Зато самым асимметричным в корпусе анекдотов странным образом оказался еврейский.
Анекдоты о евреях в Третьем рейхе – отдельная и горькая история, – пишет Гамм. – Разумеется, они наследовали богатый опыт «еврейского анекдота». Ни один народ не умел так посмеяться над собой, как еврейский[131].

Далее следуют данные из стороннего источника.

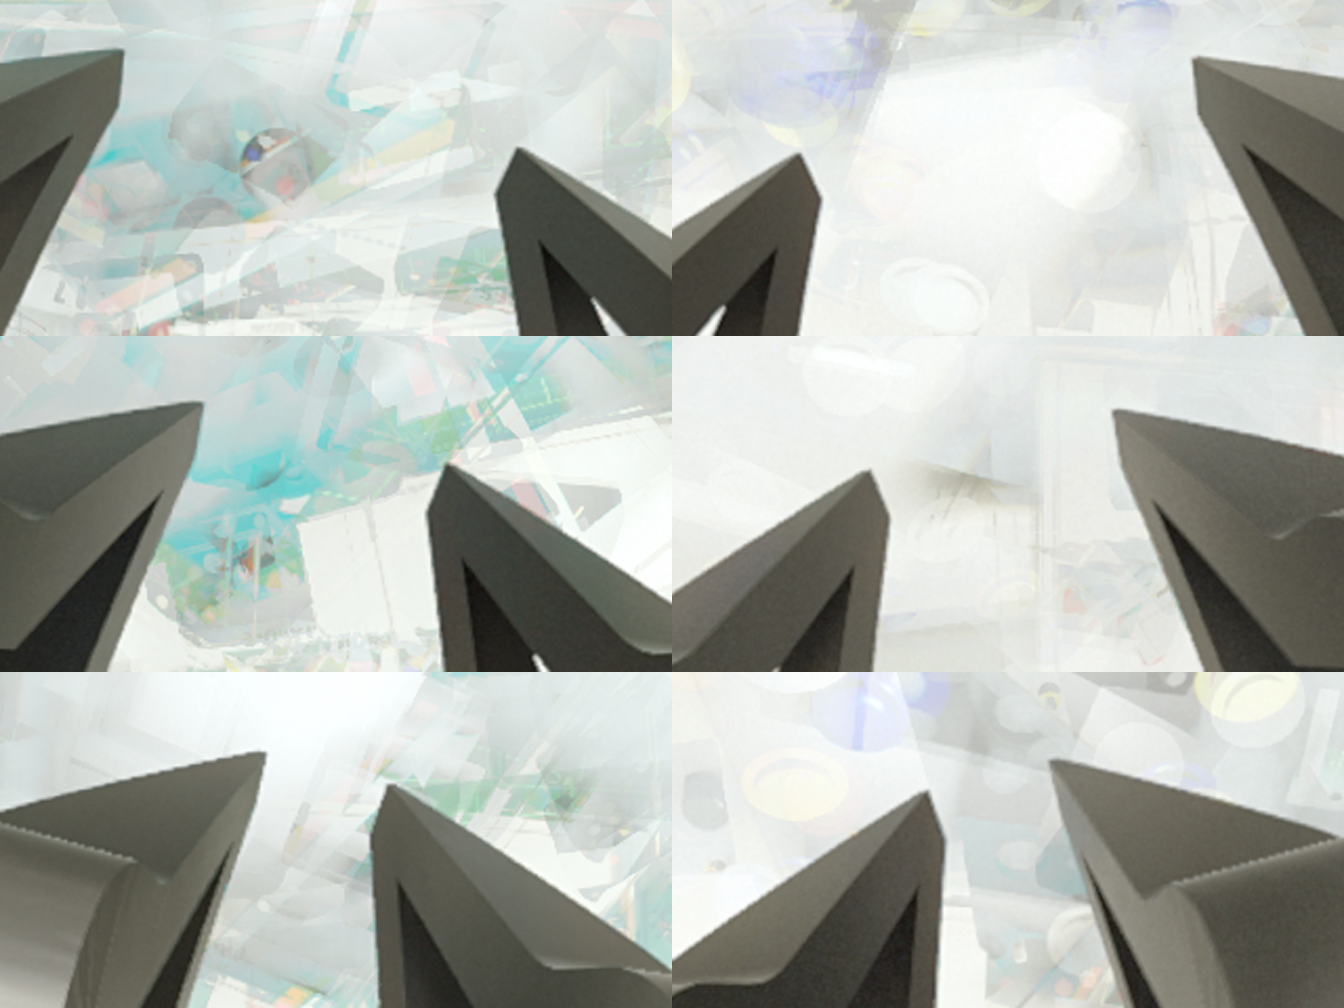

Но традиция столкнулась с реальностью, беспрецедентной даже в видавшей виды истории евреев. При этом надо помнить, что до нацистской революции немецкие евреи (в отличие от царской России) составляли равноправную часть населения. Поэтому считать, что Сталин уничтожал своих, а Гитлер – чужих, не вполне корректно, тем более что местная еврейская буржуазия, будучи конфессиональным меньшинством, честно полагала себя немцами иудейского вероисповедания. Она была самой ассимилированной в Европе. Так, девочка-блондинка на вопрос школьного инспектора, за что ее отсадили от прочих, всхлипывает: «Из-за бабушки!» (G, 142) «Реформированная немецкая сказка» рассказывает о Красной Шапочке, которая, повстречав, как известно, Волка в лесу, сообщает ему, что она ищет бабушку. «Ну, да, – задумался Волк, – подходящую бабушку ищут нынче многие» (G, 117). Осознание, что дискриминация имеет отношение не к личности, а к врожденному признаку, приходило лишь постепенно.